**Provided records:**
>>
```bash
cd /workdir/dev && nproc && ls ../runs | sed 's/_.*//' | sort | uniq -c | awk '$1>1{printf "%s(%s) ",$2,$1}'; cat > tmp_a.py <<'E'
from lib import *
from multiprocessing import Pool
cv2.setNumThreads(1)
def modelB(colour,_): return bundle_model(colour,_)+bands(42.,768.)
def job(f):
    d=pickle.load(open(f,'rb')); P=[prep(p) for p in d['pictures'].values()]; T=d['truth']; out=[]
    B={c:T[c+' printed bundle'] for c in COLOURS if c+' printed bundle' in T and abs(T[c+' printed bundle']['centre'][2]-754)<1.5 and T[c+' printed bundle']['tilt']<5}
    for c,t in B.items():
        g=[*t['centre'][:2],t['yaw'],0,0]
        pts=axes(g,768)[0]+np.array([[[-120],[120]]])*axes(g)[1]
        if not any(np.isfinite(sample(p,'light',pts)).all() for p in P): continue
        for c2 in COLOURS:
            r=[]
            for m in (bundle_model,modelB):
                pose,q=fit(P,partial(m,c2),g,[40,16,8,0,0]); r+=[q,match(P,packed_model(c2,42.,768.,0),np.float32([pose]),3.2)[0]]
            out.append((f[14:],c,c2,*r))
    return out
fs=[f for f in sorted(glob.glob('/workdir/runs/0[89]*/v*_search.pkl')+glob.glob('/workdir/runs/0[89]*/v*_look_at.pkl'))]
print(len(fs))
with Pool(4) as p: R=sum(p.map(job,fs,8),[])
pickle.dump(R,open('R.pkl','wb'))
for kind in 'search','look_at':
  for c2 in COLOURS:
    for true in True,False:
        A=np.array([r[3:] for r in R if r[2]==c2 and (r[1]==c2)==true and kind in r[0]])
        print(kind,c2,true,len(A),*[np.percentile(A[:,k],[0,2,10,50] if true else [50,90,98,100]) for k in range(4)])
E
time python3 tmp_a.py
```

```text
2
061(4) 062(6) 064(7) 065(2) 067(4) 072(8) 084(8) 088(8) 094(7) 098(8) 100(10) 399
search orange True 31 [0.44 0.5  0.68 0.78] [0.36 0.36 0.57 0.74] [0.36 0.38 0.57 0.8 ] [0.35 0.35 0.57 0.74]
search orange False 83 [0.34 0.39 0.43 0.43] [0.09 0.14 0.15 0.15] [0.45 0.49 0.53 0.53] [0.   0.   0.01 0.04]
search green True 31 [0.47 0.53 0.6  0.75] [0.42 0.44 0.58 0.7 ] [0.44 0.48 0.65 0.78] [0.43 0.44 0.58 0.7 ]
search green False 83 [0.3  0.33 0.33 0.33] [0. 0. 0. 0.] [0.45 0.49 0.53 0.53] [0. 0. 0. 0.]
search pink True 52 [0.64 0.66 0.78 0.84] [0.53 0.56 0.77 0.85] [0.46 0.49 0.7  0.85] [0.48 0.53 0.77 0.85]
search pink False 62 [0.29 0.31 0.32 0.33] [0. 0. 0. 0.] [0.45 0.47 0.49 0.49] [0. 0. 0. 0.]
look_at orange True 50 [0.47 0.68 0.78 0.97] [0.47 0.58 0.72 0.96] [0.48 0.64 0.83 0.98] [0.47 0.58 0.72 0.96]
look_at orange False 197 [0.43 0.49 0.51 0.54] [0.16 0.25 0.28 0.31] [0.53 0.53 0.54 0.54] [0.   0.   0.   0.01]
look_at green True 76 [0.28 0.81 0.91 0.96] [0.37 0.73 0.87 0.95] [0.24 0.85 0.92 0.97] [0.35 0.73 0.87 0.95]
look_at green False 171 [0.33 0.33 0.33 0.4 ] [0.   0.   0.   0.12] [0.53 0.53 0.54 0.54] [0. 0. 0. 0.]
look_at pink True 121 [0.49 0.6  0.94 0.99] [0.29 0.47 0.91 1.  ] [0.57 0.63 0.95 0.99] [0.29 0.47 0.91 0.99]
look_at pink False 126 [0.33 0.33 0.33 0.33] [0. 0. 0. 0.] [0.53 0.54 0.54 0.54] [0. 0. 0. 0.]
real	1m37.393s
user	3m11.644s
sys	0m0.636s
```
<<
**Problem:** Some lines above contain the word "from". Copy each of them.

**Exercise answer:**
from lib import *
from multiprocessing import Pool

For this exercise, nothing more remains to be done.